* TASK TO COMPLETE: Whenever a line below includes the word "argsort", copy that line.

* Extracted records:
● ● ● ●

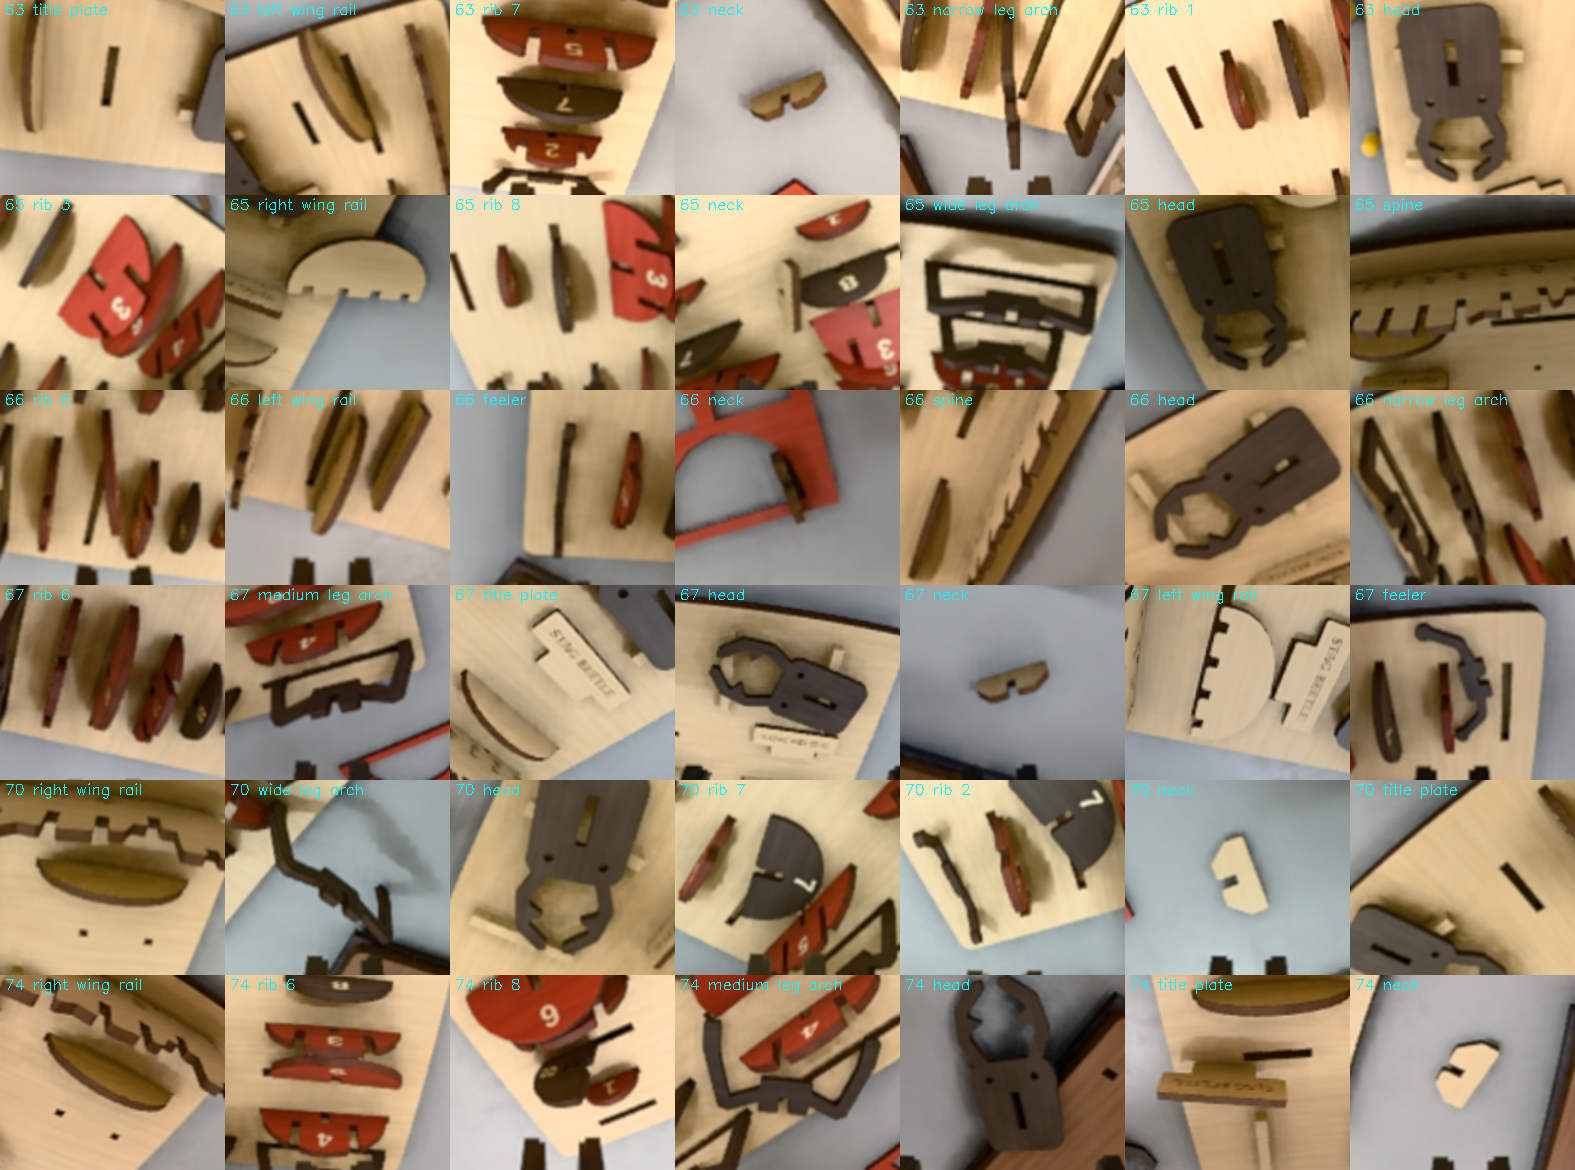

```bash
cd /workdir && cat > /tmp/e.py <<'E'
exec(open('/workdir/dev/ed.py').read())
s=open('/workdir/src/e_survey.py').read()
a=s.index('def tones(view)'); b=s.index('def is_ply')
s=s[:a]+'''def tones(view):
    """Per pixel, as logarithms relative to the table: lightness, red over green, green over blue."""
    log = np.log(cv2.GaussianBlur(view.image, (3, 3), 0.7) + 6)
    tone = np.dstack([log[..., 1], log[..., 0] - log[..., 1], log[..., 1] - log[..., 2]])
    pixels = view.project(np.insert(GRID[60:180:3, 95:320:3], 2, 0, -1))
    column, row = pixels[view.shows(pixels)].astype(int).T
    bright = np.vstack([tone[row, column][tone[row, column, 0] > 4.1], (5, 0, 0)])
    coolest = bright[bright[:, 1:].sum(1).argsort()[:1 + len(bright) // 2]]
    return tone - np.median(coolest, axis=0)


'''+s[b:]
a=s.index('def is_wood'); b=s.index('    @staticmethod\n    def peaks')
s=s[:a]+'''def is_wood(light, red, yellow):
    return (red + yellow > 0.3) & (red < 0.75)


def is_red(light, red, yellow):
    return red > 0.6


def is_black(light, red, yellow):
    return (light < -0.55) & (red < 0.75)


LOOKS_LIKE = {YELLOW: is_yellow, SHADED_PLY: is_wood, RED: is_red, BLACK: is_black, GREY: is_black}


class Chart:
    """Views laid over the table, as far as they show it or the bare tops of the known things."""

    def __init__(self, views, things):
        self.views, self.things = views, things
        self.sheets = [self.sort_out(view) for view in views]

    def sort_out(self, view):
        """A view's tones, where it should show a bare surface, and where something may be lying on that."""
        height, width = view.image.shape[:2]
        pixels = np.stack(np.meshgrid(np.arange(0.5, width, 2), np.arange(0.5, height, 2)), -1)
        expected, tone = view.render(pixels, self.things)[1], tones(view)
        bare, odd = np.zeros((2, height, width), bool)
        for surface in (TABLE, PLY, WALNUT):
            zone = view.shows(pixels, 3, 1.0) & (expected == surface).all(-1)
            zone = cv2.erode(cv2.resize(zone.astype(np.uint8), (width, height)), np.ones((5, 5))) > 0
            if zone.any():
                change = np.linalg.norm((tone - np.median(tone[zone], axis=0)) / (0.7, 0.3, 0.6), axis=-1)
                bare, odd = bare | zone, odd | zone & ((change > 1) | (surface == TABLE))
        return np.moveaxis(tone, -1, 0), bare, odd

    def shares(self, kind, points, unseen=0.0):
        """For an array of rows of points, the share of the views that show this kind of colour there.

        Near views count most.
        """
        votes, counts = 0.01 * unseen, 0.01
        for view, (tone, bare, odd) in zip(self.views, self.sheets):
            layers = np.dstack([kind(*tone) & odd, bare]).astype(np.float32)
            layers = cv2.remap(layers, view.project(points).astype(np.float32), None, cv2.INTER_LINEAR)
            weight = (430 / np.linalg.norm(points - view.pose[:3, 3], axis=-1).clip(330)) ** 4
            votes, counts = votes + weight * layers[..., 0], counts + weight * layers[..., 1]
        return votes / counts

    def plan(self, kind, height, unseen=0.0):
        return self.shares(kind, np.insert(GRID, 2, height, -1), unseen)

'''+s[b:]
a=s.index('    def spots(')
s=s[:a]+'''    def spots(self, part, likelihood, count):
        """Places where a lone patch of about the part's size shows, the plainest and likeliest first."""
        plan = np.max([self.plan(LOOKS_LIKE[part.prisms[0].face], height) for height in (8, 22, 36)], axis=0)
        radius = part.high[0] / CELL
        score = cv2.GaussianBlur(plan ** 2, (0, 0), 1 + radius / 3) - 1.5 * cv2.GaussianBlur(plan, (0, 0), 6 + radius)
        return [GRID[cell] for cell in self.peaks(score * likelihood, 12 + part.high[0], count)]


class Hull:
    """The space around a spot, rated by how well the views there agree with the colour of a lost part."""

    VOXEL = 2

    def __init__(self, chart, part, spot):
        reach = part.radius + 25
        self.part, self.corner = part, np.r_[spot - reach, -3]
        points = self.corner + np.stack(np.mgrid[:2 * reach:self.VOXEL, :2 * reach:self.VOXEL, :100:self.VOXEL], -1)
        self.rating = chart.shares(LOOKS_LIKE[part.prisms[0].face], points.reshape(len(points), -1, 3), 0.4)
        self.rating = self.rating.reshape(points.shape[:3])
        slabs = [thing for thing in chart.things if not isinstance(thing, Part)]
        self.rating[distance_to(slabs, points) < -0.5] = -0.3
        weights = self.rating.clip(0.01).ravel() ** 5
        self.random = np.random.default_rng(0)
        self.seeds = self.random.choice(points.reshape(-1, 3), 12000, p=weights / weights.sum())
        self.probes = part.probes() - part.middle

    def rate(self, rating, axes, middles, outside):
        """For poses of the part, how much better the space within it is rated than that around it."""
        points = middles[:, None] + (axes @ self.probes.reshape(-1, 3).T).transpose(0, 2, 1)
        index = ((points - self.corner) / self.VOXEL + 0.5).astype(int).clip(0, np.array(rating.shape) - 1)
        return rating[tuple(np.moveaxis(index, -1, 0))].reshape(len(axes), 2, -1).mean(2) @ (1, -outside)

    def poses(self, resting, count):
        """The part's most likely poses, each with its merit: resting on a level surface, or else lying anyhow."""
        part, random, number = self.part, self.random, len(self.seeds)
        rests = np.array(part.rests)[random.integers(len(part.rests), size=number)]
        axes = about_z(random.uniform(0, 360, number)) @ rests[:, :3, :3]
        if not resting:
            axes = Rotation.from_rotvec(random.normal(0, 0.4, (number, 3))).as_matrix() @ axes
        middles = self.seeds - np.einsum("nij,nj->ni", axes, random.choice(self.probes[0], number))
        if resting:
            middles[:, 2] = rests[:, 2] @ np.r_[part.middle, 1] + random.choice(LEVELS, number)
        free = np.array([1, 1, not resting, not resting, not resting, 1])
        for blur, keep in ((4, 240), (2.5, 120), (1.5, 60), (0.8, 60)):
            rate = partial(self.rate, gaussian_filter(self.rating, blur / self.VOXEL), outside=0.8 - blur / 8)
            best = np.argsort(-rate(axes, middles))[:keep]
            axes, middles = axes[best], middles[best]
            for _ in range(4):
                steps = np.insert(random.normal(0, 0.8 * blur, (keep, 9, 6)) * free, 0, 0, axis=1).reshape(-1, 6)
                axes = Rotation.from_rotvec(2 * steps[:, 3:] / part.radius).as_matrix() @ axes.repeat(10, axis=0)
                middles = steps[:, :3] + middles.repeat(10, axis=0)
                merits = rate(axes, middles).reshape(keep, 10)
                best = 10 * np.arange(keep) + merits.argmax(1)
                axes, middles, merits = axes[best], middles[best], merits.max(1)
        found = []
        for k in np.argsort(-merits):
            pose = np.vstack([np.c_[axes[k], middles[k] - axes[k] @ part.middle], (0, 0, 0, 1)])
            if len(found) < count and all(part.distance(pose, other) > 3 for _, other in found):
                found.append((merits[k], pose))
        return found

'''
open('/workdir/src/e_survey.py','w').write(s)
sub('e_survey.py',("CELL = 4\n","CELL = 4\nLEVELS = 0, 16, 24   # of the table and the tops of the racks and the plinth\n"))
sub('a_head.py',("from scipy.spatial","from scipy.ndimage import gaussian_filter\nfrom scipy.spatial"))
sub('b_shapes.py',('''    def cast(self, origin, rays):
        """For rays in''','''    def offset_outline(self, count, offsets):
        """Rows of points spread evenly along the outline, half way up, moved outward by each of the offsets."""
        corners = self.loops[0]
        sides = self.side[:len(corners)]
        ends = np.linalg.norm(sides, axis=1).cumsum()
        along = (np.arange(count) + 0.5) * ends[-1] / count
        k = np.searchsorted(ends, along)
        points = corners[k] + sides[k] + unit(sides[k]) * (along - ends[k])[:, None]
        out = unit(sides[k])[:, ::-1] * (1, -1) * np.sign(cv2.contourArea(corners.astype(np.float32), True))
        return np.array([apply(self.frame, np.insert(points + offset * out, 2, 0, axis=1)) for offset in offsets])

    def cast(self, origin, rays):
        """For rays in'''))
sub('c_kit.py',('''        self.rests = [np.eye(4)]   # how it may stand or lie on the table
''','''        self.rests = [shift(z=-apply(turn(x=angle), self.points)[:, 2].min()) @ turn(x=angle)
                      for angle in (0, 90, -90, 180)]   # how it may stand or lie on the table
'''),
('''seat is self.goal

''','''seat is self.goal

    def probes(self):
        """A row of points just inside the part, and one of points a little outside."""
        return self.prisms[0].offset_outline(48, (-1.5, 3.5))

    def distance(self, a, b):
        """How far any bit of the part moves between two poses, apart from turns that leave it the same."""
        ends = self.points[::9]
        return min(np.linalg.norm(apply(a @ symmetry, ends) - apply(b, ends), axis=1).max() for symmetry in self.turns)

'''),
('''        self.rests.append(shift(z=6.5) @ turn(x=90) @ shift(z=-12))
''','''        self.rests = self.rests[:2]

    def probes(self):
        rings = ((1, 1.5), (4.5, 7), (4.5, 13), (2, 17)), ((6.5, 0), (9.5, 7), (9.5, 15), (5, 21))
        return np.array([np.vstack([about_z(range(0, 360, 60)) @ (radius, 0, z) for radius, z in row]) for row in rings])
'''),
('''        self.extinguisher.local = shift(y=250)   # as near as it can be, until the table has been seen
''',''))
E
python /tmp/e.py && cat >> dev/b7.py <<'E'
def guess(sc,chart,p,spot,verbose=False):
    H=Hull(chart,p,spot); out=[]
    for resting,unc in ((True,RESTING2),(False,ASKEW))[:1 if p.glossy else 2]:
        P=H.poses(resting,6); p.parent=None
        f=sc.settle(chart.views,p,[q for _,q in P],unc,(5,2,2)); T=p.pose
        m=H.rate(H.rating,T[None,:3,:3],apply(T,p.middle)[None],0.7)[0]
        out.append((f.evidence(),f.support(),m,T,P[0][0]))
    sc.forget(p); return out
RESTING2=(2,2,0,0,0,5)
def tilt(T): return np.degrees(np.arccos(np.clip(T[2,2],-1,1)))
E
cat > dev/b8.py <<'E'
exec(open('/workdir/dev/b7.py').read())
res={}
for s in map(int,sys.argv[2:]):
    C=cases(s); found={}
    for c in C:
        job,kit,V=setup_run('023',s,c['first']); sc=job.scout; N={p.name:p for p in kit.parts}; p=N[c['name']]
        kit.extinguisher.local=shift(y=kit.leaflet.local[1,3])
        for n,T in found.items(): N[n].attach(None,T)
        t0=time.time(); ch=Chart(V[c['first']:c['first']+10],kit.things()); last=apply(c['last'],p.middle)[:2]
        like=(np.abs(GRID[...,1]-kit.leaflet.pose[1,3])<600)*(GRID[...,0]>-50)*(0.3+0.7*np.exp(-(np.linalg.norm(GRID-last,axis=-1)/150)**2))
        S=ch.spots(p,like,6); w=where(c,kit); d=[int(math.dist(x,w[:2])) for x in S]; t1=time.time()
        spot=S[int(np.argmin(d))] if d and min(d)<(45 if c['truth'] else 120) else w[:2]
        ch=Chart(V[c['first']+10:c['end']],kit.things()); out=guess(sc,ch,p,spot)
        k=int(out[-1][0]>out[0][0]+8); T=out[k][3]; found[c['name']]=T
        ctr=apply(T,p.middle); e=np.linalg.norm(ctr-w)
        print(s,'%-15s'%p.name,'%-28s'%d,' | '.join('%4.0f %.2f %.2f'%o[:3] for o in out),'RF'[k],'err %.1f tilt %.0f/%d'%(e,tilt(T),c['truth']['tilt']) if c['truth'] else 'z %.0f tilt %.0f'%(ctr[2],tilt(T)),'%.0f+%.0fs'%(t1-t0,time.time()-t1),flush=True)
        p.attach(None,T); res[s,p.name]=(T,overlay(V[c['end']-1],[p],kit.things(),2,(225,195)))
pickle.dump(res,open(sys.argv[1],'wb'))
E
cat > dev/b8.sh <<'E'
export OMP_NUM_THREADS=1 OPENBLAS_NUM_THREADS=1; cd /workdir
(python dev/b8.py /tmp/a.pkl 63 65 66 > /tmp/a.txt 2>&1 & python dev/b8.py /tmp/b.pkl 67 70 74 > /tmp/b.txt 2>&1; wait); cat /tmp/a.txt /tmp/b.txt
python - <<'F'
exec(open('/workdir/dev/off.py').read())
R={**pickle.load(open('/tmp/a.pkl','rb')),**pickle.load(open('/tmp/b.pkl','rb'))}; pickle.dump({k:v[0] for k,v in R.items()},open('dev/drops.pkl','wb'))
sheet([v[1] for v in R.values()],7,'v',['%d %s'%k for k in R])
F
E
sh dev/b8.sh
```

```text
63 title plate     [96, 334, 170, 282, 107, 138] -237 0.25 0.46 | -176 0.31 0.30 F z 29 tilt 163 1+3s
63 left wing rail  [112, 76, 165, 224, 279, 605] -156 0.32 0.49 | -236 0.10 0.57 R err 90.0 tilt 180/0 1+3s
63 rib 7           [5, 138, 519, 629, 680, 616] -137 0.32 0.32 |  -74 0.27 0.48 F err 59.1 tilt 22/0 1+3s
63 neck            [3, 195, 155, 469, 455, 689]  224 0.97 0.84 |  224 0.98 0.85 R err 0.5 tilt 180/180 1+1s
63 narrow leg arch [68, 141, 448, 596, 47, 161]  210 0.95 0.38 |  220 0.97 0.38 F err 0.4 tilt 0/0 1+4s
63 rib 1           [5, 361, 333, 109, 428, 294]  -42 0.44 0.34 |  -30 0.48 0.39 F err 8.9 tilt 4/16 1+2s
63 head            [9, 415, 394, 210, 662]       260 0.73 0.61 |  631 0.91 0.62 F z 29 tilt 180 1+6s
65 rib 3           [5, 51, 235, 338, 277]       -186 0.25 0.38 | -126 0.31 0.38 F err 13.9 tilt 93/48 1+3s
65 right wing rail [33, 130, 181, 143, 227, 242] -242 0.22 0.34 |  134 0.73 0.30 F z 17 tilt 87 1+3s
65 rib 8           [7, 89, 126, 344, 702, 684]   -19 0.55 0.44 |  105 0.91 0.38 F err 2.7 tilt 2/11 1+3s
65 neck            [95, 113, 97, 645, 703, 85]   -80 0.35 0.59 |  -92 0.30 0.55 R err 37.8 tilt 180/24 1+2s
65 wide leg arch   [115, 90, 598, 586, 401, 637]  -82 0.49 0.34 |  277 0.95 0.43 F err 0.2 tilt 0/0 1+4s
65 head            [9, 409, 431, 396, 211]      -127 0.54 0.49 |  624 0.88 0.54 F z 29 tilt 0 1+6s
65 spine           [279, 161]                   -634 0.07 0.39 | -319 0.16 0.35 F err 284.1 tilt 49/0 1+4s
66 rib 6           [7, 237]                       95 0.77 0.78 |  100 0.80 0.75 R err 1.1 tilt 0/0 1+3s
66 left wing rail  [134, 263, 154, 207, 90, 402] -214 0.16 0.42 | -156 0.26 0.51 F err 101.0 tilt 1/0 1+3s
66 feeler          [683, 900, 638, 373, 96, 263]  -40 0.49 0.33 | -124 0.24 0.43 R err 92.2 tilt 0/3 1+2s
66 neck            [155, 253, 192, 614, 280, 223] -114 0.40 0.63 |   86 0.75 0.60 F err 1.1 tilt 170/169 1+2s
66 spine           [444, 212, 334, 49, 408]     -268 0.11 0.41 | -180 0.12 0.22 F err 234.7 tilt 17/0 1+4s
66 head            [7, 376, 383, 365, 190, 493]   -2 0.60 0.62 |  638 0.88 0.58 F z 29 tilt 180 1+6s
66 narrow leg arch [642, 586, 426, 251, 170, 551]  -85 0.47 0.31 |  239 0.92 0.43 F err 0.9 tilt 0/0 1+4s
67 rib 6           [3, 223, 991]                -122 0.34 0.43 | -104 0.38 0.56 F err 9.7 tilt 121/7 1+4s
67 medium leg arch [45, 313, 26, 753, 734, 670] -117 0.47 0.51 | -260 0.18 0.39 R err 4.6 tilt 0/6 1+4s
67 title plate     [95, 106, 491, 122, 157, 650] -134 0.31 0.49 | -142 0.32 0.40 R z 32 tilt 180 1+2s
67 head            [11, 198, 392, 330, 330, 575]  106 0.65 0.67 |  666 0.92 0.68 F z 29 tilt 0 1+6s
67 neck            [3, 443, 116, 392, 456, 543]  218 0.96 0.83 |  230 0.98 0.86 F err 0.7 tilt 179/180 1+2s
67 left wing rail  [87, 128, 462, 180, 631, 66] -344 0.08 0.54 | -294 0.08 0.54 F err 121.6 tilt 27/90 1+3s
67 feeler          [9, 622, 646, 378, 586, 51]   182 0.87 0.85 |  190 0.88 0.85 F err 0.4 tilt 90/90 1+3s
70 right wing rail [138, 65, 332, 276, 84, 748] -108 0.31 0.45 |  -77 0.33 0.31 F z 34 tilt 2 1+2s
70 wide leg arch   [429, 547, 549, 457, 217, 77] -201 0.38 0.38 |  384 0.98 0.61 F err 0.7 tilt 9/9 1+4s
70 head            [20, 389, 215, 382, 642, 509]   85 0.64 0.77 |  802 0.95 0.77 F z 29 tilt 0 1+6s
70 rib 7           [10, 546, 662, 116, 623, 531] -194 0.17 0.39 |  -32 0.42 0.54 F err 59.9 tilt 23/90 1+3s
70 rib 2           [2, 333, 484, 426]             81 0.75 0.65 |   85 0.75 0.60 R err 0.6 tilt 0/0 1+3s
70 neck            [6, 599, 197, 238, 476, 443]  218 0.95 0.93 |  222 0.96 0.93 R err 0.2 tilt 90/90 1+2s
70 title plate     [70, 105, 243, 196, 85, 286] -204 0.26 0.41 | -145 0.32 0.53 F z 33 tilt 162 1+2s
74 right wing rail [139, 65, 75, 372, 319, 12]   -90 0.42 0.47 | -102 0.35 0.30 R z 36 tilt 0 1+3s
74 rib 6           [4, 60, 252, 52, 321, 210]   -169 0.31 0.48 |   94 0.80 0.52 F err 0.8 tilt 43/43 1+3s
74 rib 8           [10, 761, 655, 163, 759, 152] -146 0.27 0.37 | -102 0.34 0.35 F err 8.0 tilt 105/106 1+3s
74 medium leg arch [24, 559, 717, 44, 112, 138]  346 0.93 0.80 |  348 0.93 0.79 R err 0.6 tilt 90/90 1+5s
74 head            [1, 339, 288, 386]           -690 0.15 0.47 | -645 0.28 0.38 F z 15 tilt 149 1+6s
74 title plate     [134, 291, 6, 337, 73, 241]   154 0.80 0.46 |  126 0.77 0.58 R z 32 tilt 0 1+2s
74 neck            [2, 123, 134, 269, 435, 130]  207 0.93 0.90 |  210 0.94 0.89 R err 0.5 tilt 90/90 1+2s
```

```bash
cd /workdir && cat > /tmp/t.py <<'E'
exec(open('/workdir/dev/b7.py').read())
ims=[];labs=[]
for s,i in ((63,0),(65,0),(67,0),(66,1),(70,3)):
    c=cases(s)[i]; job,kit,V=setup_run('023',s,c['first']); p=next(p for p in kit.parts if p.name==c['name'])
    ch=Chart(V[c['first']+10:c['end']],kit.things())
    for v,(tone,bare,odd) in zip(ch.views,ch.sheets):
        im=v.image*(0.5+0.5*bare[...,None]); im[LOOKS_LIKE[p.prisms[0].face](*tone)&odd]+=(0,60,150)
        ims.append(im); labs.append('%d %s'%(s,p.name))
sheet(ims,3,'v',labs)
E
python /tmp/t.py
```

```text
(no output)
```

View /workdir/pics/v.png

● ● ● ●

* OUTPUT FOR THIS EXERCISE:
    coolest = bright[bright[:, 1:].sum(1).argsort()[:1 + len(bright) // 2]]
            best = np.argsort(-rate(axes, middles))[:keep]
        for k in np.argsort(-merits):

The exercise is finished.